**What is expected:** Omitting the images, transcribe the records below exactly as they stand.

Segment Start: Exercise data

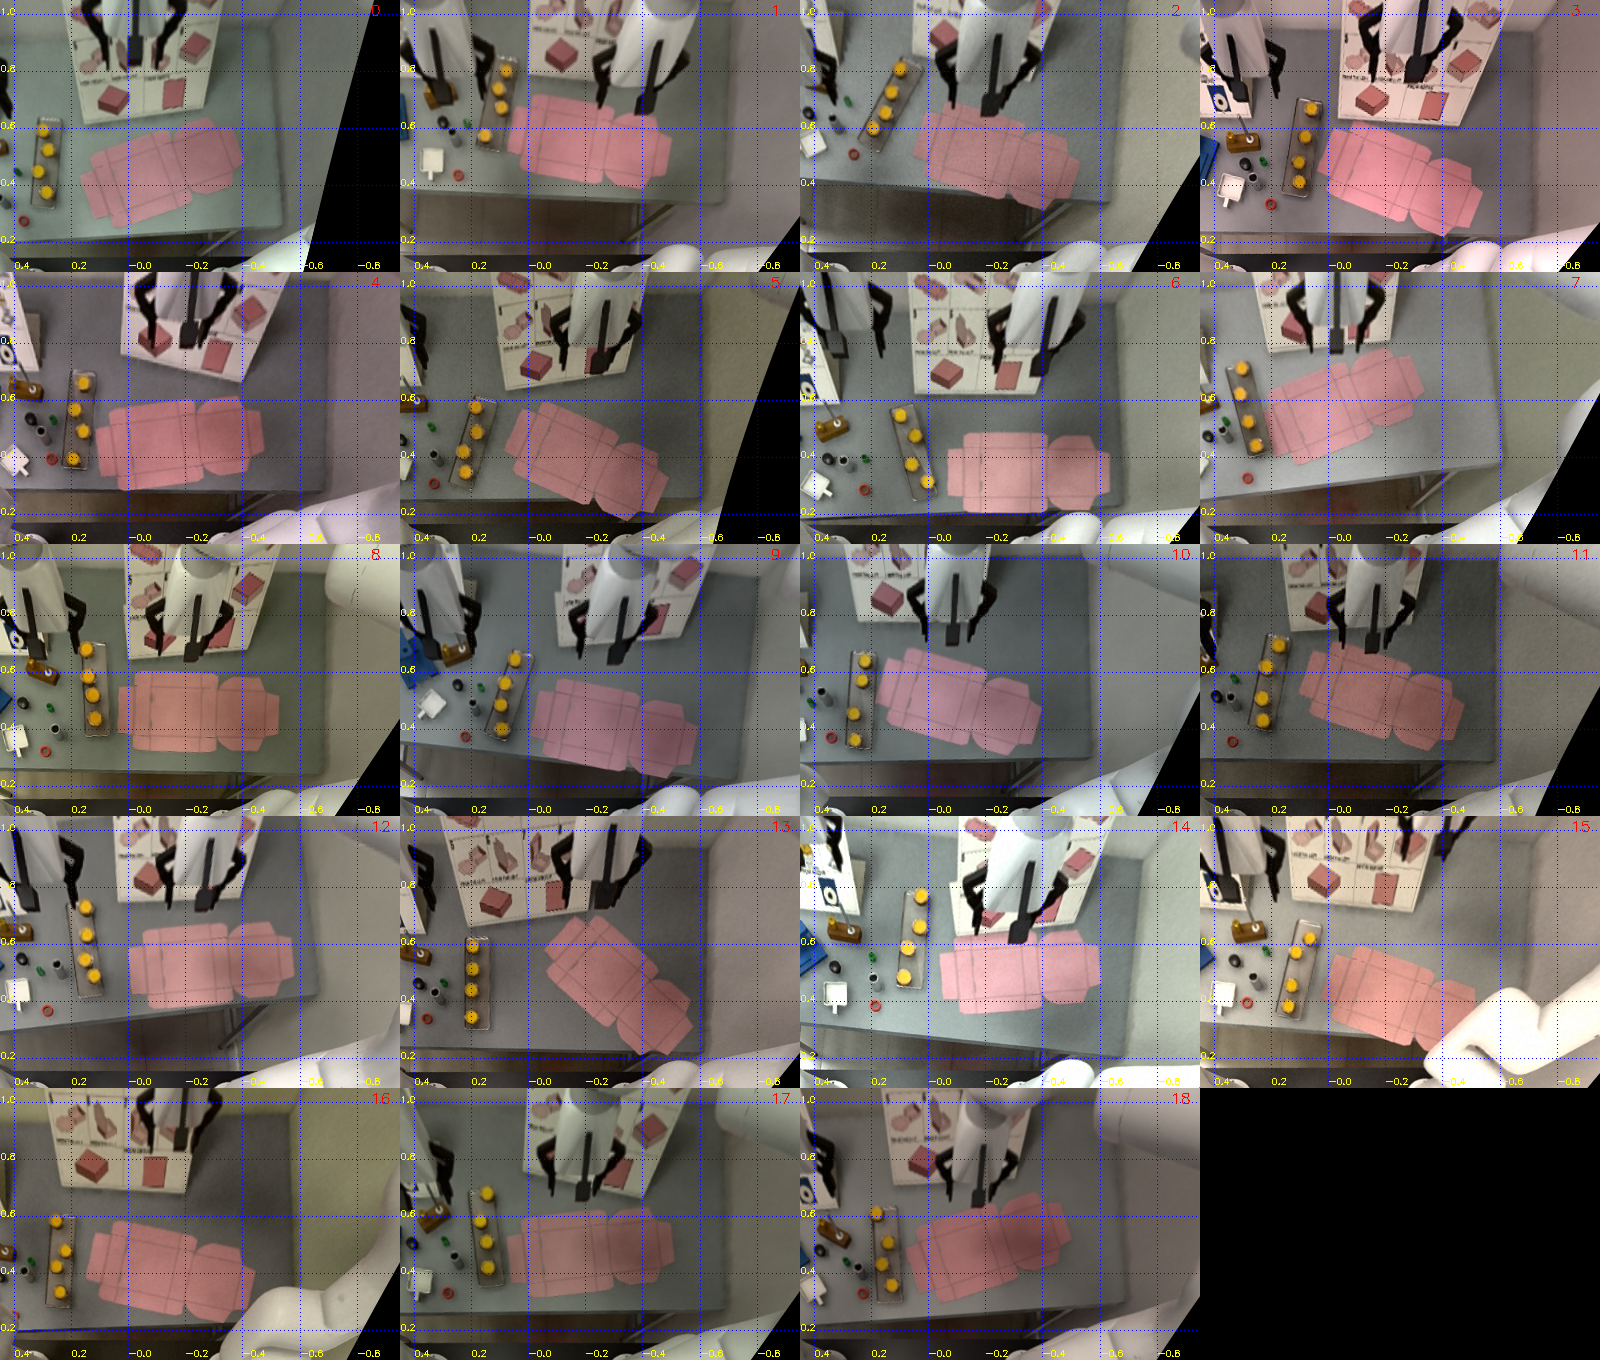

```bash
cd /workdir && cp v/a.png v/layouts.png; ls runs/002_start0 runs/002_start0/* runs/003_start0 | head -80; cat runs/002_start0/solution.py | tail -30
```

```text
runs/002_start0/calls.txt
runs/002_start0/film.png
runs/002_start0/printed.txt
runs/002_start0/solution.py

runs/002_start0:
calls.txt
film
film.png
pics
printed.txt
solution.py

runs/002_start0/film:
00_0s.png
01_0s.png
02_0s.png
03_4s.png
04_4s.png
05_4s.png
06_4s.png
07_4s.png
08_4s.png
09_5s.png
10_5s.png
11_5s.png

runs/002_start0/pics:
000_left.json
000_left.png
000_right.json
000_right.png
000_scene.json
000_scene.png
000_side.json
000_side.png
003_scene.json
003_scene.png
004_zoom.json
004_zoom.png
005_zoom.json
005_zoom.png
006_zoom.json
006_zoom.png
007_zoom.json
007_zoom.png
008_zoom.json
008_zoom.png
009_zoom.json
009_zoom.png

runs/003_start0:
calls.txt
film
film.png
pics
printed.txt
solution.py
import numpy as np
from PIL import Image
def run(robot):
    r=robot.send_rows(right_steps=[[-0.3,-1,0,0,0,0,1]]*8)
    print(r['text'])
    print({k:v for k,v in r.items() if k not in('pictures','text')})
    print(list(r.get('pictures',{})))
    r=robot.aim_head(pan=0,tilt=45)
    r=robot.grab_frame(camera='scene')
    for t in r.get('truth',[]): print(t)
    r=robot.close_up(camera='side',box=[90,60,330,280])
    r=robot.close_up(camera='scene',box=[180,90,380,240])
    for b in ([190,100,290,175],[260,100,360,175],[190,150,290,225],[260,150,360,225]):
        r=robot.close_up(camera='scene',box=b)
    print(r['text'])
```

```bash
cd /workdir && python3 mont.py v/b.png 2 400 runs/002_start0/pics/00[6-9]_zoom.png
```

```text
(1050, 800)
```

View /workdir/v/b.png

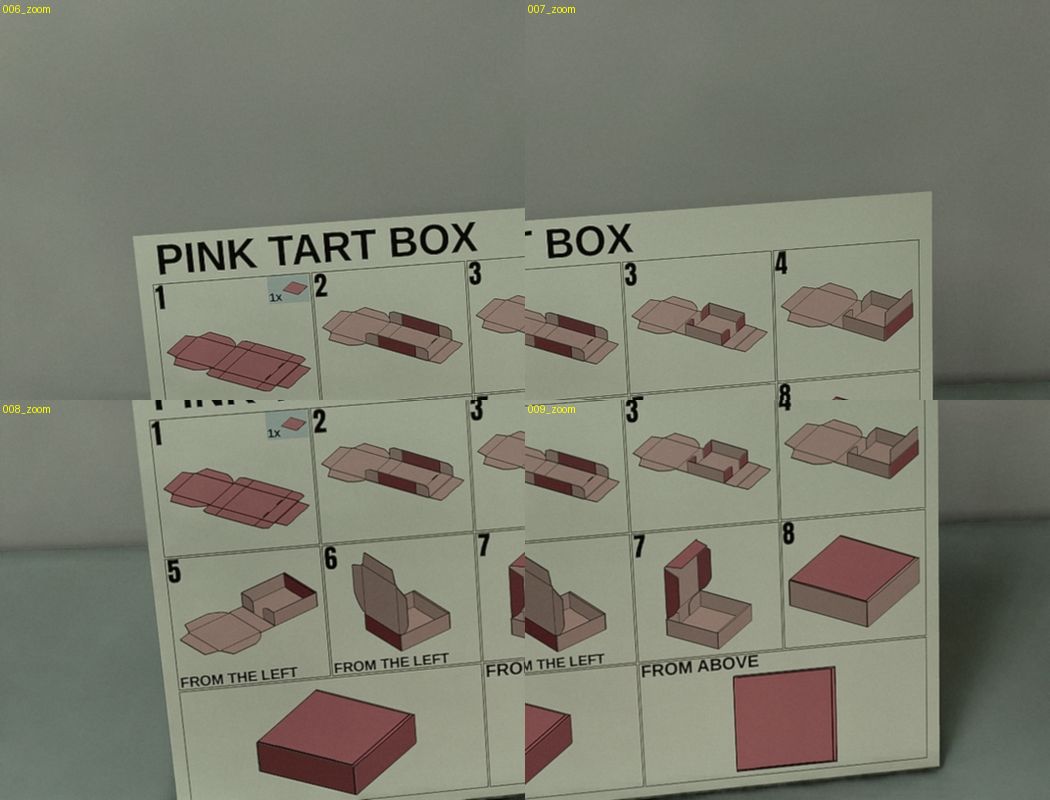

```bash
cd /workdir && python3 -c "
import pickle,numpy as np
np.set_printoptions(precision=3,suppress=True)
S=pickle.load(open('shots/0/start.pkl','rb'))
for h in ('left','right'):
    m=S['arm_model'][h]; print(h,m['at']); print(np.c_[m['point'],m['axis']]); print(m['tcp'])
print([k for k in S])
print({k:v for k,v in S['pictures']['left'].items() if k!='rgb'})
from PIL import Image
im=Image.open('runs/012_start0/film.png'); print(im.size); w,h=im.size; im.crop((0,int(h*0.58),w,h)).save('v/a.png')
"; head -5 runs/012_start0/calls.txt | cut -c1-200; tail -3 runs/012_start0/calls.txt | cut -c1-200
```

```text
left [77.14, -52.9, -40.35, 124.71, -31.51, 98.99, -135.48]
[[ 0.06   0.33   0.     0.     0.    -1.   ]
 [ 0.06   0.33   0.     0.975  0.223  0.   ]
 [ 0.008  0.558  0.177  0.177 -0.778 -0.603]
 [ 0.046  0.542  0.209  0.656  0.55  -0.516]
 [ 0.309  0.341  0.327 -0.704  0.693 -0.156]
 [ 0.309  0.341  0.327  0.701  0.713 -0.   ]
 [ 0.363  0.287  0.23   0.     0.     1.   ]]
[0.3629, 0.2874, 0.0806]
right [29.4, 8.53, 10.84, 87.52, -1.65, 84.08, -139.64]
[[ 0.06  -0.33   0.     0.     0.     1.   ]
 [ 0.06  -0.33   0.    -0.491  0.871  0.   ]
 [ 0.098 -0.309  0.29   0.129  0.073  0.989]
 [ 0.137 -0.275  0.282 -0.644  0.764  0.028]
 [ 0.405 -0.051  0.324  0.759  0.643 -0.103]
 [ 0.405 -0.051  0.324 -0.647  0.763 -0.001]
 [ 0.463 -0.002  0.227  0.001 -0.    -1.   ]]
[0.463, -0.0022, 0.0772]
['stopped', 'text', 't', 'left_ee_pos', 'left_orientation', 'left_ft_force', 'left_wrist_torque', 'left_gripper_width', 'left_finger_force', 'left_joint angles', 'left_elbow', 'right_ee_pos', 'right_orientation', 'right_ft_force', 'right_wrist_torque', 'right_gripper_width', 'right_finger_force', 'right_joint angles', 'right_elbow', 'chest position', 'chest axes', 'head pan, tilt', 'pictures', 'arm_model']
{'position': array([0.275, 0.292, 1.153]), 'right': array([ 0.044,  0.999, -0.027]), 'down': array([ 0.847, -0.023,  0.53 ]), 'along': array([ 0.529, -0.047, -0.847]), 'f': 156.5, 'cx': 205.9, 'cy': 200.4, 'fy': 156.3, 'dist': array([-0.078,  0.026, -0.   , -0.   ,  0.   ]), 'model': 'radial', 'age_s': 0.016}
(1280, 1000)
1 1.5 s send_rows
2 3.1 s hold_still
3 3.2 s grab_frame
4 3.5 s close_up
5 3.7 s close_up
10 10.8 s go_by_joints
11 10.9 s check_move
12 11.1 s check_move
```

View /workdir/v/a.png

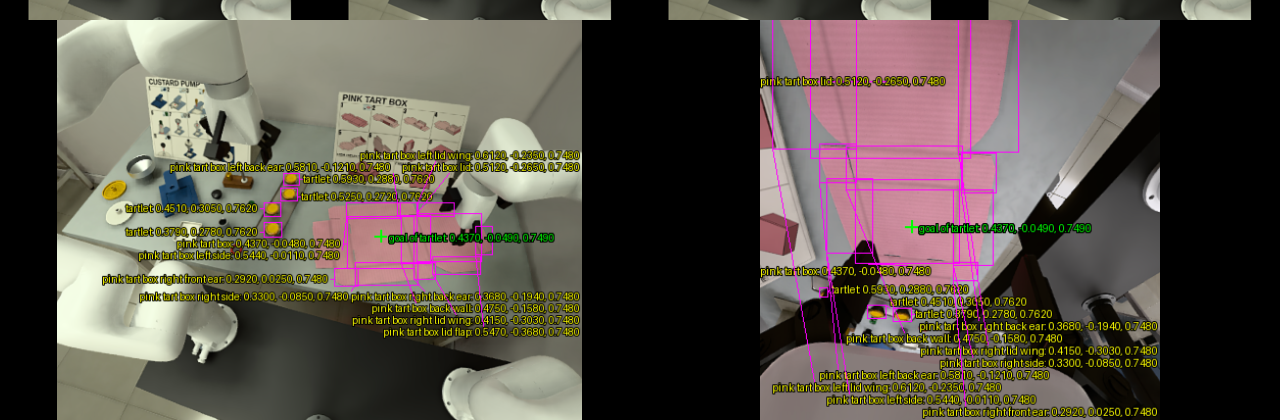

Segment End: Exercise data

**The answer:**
```bash
cd /workdir && cp v/a.png v/layouts.png; ls runs/002_start0 runs/002_start0/* runs/003_start0 | head -80; cat runs/002_start0/solution.py | tail -30
```

```text
runs/002_start0/calls.txt
runs/002_start0/film.png
runs/002_start0/printed.txt
runs/002_start0/solution.py

runs/002_start0:
calls.txt
film
film.png
pics
printed.txt
solution.py

runs/002_start0/film:
00_0s.png
01_0s.png
02_0s.png
03_4s.png
04_4s.png
05_4s.png
06_4s.png
07_4s.png
08_4s.png
09_5s.png
10_5s.png
11_5s.png

runs/002_start0/pics:
000_left.json
000_left.png
000_right.json
000_right.png
000_scene.json
000_scene.png
000_side.json
000_side.png
003_scene.json
003_scene.png
004_zoom.json
004_zoom.png
005_zoom.json
005_zoom.png
006_zoom.json
006_zoom.png
007_zoom.json
007_zoom.png
008_zoom.json
008_zoom.png
009_zoom.json
009_zoom.png

runs/003_start0:
calls.txt
film
film.png
pics
printed.txt
solution.py
import numpy as np
from PIL import Image
def run(robot):
    r=robot.send_rows(right_steps=[[-0.3,-1,0,0,0,0,1]]*8)
    print(r['text'])
    print({k:v for k,v in r.items() if k not in('pictures','text')})
    print(list(r.get('pictures',{})))
    r=robot.aim_head(pan=0,tilt=45)
    r=robot.grab_frame(camera='scene')
    for t in r.get('truth',[]): print(t)
    r=robot.close_up(camera='side',box=[90,60,330,280])
    r=robot.close_up(camera='scene',box=[180,90,380,240])
    for b in ([190,100,290,175],[260,100,360,175],[190,150,290,225],[260,150,360,225]):
        r=robot.close_up(camera='scene',box=b)
    print(r['text'])
```

```bash
cd /workdir && python3 mont.py v/b.png 2 400 runs/002_start0/pics/00[6-9]_zoom.png
```

```text
(1050, 800)
```

View /workdir/v/b.png


```bash
cd /workdir && python3 -c "
import pickle,numpy as np
np.set_printoptions(precision=3,suppress=True)
S=pickle.load(open('shots/0/start.pkl','rb'))
for h in ('left','right'):
    m=S['arm_model'][h]; print(h,m['at']); print(np.c_[m['point'],m['axis']]); print(m['tcp'])
print([k for k in S])
print({k:v for k,v in S['pictures']['left'].items() if k!='rgb'})
from PIL import Image
im=Image.open('runs/012_start0/film.png'); print(im.size); w,h=im.size; im.crop((0,int(h*0.58),w,h)).save('v/a.png')
"; head -5 runs/012_start0/calls.txt | cut -c1-200; tail -3 runs/012_start0/calls.txt | cut -c1-200
```

```text
left [77.14, -52.9, -40.35, 124.71, -31.51, 98.99, -135.48]
[[ 0.06   0.33   0.     0.     0.    -1.   ]
 [ 0.06   0.33   0.     0.975  0.223  0.   ]
 [ 0.008  0.558  0.177  0.177 -0.778 -0.603]
 [ 0.046  0.542  0.209  0.656  0.55  -0.516]
 [ 0.309  0.341  0.327 -0.704  0.693 -0.156]
 [ 0.309  0.341  0.327  0.701  0.713 -0.   ]
 [ 0.363  0.287  0.23   0.     0.     1.   ]]
[0.3629, 0.2874, 0.0806]
right [29.4, 8.53, 10.84, 87.52, -1.65, 84.08, -139.64]
[[ 0.06  -0.33   0.     0.     0.     1.   ]
 [ 0.06  -0.33   0.    -0.491  0.871  0.   ]
 [ 0.098 -0.309  0.29   0.129  0.073  0.989]
 [ 0.137 -0.275  0.282 -0.644  0.764  0.028]
 [ 0.405 -0.051  0.324  0.759  0.643 -0.103]
 [ 0.405 -0.051  0.324 -0.647  0.763 -0.001]
 [ 0.463 -0.002  0.227  0.001 -0.    -1.   ]]
[0.463, -0.0022, 0.0772]
['stopped', 'text', 't', 'left_ee_pos', 'left_orientation', 'left_ft_force', 'left_wrist_torque', 'left_gripper_width', 'left_finger_force', 'left_joint angles', 'left_elbow', 'right_ee_pos', 'right_orientation', 'right_ft_force', 'right_wrist_torque', 'right_gripper_width', 'right_finger_force', 'right_joint angles', 'right_elbow', 'chest position', 'chest axes', 'head pan, tilt', 'pictures', 'arm_model']
{'position': array([0.275, 0.292, 1.153]), 'right': array([ 0.044,  0.999, -0.027]), 'down': array([ 0.847, -0.023,  0.53 ]), 'along': array([ 0.529, -0.047, -0.847]), 'f': 156.5, 'cx': 205.9, 'cy': 200.4, 'fy': 156.3, 'dist': array([-0.078,  0.026, -0.   , -0.   ,  0.   ]), 'model': 'radial', 'age_s': 0.016}
(1280, 1000)
1 1.5 s send_rows
2 3.1 s hold_still
3 3.2 s grab_frame
4 3.5 s close_up
5 3.7 s close_up
10 10.8 s go_by_joints
11 10.9 s check_move
12 11.1 s check_move
```

View /workdir/v/a.png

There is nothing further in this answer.